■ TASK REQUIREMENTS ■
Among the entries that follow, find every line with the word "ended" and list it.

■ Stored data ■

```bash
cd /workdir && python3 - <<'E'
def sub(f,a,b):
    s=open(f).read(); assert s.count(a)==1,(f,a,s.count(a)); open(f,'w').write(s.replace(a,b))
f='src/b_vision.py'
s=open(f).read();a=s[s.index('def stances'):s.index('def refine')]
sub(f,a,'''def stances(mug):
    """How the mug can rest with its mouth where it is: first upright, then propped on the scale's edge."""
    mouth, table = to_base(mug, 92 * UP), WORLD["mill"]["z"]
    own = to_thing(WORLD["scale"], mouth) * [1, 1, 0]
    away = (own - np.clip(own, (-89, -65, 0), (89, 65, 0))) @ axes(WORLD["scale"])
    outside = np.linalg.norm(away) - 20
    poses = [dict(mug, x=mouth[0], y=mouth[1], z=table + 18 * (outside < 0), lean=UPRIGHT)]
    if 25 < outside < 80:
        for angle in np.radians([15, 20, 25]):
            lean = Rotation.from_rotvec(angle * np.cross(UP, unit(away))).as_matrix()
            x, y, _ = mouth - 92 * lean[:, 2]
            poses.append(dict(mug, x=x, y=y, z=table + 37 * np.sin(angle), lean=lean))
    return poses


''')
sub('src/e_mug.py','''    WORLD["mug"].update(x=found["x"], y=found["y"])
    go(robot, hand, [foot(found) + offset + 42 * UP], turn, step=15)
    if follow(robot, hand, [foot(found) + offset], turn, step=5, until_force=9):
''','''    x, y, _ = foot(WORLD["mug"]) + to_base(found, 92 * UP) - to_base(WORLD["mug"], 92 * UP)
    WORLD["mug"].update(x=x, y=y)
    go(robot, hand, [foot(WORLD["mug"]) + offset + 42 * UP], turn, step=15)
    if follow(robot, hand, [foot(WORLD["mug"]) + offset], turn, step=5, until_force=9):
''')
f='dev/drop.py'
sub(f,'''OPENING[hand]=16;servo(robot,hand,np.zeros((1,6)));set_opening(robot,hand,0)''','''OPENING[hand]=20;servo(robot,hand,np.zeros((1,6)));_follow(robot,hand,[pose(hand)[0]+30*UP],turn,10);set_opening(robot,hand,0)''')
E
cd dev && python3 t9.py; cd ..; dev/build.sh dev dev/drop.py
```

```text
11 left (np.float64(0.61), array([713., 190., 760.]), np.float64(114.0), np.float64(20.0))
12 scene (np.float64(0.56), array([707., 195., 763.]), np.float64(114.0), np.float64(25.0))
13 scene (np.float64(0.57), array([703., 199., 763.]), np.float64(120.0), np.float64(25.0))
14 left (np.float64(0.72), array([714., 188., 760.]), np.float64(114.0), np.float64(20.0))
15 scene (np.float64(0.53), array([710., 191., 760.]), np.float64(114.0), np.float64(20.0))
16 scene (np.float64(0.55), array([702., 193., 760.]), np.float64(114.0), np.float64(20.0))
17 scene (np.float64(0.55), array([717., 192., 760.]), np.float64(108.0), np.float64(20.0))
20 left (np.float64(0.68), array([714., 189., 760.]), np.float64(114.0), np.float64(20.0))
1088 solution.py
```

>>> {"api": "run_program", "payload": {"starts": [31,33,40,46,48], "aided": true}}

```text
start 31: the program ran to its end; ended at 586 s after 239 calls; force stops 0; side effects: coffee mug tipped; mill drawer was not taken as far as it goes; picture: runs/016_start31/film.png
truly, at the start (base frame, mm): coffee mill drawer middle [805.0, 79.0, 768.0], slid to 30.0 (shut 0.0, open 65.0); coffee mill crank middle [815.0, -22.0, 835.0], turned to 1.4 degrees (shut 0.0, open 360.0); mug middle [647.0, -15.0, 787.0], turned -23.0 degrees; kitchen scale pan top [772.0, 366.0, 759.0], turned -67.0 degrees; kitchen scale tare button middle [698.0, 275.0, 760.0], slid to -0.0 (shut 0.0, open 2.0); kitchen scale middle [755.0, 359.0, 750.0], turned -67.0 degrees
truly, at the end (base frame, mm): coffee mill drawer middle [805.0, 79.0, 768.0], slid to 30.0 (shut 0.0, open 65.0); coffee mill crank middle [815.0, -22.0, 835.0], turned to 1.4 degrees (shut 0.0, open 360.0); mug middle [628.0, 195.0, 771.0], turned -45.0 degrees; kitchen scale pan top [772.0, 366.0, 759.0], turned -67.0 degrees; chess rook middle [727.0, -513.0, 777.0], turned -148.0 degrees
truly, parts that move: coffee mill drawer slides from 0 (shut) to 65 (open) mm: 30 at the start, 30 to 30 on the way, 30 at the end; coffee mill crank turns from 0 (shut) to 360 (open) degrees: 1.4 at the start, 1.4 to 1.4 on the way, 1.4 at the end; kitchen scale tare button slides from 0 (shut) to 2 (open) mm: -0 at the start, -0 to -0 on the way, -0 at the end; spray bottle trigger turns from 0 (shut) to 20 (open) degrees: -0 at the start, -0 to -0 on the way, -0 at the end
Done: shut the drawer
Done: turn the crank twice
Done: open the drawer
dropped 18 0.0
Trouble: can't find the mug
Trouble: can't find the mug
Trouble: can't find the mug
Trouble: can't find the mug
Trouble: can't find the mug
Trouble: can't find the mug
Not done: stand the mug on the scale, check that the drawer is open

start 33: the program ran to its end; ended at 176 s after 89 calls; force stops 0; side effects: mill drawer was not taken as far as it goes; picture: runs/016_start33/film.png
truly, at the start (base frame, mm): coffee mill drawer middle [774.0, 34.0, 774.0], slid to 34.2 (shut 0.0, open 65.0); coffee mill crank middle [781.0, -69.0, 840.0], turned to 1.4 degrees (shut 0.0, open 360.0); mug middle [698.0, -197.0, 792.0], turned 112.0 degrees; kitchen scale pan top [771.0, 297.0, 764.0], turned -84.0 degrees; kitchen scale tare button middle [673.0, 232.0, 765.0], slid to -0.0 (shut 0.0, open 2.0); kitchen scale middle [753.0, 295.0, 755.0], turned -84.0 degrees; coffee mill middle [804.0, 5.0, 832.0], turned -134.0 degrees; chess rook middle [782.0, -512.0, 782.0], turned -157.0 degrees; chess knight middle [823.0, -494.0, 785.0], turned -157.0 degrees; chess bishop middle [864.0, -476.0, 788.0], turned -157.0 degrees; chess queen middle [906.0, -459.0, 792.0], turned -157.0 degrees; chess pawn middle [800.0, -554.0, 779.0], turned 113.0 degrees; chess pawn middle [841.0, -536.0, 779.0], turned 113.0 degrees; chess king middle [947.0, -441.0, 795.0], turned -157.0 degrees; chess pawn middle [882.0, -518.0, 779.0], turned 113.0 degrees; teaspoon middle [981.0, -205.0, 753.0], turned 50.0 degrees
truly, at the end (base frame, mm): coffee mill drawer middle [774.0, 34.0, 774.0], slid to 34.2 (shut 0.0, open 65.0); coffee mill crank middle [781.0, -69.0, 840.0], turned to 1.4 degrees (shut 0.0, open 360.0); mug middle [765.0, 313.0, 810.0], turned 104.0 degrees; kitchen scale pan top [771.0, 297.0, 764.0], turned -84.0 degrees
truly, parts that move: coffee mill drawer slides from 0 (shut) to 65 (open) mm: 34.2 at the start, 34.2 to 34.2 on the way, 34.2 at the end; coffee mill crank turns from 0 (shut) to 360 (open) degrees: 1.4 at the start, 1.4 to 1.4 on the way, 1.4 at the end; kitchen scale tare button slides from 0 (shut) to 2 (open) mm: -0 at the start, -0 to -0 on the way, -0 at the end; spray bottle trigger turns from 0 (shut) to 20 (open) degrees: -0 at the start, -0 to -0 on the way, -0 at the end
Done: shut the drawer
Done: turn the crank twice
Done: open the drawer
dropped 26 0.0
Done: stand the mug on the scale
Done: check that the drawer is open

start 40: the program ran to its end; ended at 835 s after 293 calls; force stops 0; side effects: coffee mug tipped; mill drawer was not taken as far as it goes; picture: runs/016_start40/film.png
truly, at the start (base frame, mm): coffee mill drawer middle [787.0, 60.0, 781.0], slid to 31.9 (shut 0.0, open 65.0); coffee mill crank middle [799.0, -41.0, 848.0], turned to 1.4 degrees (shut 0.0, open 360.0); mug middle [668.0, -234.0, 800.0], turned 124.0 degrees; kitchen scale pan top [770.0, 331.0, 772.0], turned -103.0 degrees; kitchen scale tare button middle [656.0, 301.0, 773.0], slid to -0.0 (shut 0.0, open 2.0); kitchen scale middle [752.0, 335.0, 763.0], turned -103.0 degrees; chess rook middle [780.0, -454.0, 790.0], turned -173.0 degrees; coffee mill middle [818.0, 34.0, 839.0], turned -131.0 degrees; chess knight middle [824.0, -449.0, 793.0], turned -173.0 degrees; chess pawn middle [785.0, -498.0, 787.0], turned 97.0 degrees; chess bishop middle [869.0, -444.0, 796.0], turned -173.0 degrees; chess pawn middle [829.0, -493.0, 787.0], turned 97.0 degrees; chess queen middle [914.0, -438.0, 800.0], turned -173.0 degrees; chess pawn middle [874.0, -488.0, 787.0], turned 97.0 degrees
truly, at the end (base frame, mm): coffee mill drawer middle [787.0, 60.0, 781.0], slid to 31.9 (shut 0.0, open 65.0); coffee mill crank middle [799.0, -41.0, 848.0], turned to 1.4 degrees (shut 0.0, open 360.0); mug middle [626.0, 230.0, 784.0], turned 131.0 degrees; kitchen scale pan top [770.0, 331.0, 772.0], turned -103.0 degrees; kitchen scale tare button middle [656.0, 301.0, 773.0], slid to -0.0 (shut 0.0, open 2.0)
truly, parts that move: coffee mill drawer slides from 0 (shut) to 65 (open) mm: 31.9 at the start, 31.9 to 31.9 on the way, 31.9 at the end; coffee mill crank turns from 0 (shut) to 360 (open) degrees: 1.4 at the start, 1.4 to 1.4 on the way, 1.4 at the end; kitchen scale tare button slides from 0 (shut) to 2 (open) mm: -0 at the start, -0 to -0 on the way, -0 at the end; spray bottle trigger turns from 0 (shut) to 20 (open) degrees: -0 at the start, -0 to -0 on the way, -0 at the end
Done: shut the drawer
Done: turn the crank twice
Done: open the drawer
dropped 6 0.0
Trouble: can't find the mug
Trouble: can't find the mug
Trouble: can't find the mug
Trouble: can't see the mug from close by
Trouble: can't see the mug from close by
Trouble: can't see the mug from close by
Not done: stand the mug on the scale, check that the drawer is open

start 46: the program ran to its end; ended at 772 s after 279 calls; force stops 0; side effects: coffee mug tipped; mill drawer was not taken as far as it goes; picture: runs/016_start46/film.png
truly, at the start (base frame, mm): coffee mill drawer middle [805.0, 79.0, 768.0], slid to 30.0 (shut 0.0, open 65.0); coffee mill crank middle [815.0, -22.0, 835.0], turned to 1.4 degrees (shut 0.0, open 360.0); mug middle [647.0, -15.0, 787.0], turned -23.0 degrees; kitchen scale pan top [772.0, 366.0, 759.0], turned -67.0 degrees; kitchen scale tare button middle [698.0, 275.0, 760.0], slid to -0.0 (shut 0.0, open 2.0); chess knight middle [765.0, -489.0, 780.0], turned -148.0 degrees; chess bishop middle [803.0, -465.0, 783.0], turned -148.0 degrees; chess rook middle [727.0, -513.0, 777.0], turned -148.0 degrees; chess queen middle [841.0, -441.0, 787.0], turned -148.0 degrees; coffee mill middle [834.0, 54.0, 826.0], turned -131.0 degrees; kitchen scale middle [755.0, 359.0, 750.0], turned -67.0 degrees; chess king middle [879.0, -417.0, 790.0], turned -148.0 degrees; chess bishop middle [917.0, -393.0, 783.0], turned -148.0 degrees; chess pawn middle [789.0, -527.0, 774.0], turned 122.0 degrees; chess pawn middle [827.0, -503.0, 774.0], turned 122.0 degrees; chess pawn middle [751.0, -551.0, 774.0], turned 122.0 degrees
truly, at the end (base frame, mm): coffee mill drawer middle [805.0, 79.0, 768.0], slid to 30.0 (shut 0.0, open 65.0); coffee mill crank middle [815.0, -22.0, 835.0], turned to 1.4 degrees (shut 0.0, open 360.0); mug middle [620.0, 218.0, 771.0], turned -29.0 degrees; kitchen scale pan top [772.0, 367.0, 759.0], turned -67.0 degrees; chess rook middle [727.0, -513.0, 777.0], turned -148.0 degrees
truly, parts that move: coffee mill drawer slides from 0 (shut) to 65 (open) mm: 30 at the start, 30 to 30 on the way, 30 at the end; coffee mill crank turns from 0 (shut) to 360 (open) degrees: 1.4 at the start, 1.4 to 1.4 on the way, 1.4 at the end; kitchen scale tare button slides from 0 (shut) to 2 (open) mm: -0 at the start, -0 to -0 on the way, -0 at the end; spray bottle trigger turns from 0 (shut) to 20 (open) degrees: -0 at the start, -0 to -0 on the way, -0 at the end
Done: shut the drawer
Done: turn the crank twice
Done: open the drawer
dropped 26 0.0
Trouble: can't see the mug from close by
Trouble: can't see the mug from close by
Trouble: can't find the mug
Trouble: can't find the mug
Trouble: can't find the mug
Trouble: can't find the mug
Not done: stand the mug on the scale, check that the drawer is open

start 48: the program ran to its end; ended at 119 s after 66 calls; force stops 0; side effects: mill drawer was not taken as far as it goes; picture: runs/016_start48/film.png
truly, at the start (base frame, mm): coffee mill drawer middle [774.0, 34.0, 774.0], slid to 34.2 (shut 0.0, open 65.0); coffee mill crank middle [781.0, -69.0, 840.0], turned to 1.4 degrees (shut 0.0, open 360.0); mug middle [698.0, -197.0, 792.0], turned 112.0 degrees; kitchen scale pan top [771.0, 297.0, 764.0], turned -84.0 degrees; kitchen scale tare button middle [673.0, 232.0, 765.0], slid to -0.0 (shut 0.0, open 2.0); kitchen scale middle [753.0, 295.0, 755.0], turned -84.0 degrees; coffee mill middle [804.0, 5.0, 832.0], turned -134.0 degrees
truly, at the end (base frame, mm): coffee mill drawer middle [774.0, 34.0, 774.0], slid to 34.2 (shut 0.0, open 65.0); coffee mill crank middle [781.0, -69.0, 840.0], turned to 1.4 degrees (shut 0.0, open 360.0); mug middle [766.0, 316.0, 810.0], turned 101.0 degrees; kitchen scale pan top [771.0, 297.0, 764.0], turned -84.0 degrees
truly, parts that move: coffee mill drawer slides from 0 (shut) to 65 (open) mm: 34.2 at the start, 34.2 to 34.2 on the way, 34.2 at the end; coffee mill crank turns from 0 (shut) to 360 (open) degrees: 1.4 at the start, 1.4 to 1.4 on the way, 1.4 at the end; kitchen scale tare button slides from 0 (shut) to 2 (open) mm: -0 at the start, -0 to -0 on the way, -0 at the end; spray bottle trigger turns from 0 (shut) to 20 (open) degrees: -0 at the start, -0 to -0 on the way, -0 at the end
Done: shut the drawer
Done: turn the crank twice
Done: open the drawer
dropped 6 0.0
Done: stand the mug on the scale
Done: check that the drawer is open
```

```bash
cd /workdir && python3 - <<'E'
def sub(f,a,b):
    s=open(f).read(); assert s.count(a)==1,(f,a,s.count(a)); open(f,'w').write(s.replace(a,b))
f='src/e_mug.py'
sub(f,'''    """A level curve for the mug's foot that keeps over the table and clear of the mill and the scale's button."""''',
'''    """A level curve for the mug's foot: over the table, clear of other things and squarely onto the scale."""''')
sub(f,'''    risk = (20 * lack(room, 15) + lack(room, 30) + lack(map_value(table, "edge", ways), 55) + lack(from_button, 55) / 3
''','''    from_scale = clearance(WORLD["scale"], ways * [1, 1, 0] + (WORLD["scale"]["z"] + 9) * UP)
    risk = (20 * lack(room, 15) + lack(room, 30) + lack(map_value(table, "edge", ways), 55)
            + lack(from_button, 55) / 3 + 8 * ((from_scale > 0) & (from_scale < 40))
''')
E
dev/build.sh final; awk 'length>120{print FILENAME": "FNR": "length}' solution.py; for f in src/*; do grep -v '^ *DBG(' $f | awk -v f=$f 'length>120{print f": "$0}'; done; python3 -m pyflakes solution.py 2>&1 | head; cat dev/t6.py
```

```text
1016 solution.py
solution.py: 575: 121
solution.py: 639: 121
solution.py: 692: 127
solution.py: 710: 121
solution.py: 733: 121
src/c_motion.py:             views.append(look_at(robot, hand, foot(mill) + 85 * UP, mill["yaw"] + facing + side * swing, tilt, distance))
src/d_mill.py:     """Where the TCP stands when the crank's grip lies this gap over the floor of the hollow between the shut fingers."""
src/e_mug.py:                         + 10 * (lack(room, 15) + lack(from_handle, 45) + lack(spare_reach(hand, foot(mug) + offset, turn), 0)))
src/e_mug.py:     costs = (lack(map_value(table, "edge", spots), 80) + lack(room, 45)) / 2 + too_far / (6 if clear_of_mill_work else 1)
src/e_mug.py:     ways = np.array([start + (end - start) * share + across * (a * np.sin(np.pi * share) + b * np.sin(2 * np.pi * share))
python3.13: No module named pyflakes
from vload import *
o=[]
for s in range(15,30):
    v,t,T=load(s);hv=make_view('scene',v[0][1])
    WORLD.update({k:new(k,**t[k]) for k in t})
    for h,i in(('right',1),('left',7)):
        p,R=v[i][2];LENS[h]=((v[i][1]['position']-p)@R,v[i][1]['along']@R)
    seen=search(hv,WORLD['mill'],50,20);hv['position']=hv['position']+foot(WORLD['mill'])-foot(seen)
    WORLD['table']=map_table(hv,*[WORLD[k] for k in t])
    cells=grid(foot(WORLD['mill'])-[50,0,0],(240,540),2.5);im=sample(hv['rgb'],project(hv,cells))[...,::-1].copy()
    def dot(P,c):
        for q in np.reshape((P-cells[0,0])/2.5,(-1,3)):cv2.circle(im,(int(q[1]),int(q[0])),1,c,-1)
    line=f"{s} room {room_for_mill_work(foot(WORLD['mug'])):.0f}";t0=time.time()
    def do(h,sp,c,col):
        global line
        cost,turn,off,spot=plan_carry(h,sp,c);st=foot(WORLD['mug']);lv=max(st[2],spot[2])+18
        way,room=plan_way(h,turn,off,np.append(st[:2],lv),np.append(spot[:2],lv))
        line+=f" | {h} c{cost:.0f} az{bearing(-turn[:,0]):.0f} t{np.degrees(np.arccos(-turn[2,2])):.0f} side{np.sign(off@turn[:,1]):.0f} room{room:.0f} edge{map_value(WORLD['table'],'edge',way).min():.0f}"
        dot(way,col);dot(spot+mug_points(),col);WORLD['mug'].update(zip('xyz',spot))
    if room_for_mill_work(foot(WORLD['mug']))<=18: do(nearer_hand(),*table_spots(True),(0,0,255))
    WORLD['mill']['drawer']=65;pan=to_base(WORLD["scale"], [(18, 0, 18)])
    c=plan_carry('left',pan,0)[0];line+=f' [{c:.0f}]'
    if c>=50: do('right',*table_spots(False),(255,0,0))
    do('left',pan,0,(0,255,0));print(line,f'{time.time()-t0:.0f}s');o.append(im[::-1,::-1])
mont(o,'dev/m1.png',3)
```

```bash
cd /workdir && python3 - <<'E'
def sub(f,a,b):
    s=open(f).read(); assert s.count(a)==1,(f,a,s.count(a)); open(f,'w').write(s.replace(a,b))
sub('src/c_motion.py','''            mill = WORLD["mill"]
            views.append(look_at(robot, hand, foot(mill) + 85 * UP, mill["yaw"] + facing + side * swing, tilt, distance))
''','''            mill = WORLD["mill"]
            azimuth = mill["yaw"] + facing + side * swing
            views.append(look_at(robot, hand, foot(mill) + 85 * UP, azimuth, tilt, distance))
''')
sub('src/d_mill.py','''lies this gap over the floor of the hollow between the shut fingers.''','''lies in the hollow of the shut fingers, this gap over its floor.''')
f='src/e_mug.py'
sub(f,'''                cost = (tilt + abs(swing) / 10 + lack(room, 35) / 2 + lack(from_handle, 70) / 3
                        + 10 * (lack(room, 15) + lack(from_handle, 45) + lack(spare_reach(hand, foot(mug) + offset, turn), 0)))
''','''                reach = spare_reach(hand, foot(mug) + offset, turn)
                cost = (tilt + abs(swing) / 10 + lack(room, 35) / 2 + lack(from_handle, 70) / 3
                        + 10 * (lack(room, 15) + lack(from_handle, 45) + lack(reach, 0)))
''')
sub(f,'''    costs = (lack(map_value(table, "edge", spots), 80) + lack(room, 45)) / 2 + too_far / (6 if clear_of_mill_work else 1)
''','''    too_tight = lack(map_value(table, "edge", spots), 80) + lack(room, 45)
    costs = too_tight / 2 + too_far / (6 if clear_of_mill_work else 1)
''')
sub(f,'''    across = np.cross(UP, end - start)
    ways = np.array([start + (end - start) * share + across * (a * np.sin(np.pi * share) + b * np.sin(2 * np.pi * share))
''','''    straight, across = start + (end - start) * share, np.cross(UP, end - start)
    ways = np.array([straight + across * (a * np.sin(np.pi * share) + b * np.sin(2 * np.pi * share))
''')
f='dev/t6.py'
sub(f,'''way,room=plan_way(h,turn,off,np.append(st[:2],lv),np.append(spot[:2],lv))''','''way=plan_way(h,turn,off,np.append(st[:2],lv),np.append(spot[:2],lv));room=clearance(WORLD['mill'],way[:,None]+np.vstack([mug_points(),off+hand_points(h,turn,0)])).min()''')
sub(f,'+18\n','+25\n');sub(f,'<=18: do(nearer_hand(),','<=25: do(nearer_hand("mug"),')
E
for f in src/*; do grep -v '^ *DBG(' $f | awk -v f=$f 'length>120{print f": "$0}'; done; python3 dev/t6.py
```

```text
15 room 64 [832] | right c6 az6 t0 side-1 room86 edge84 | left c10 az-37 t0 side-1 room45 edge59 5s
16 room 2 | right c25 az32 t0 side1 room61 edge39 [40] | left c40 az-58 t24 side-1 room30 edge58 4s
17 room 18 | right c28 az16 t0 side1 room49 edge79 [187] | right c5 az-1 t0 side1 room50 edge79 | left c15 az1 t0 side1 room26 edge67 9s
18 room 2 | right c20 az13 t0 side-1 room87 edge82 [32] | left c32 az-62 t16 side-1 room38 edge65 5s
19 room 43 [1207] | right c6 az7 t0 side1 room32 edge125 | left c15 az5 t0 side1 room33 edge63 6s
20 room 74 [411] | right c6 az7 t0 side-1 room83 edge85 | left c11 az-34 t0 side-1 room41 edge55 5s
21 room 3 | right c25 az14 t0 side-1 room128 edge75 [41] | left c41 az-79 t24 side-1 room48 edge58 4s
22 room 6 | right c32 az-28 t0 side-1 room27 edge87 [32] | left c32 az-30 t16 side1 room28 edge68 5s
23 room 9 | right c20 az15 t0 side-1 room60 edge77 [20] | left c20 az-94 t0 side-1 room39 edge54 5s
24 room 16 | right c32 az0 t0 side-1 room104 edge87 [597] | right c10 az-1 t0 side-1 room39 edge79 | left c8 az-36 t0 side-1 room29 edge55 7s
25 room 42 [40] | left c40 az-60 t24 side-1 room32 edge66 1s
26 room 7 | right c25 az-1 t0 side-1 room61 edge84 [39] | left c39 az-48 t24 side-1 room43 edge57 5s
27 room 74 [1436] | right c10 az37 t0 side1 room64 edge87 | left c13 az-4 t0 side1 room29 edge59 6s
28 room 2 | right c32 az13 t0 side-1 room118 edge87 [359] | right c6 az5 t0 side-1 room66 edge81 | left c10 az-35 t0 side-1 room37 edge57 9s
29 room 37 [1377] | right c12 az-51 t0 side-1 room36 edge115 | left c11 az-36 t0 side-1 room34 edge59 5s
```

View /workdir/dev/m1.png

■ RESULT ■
start 31: the program ran to its end; ended at 586 s after 239 calls; force stops 0; side effects: coffee mug tipped; mill drawer was not taken as far as it goes; picture: runs/016_start31/film.png
start 33: the program ran to its end; ended at 176 s after 89 calls; force stops 0; side effects: mill drawer was not taken as far as it goes; picture: runs/016_start33/film.png
start 40: the program ran to its end; ended at 835 s after 293 calls; force stops 0; side effects: coffee mug tipped; mill drawer was not taken as far as it goes; picture: runs/016_start40/film.png
start 46: the program ran to its end; ended at 772 s after 279 calls; force stops 0; side effects: coffee mug tipped; mill drawer was not taken as far as it goes; picture: runs/016_start46/film.png
start 48: the program ran to its end; ended at 119 s after 66 calls; force stops 0; side effects: mill drawer was not taken as far as it goes; picture: runs/016_start48/film.png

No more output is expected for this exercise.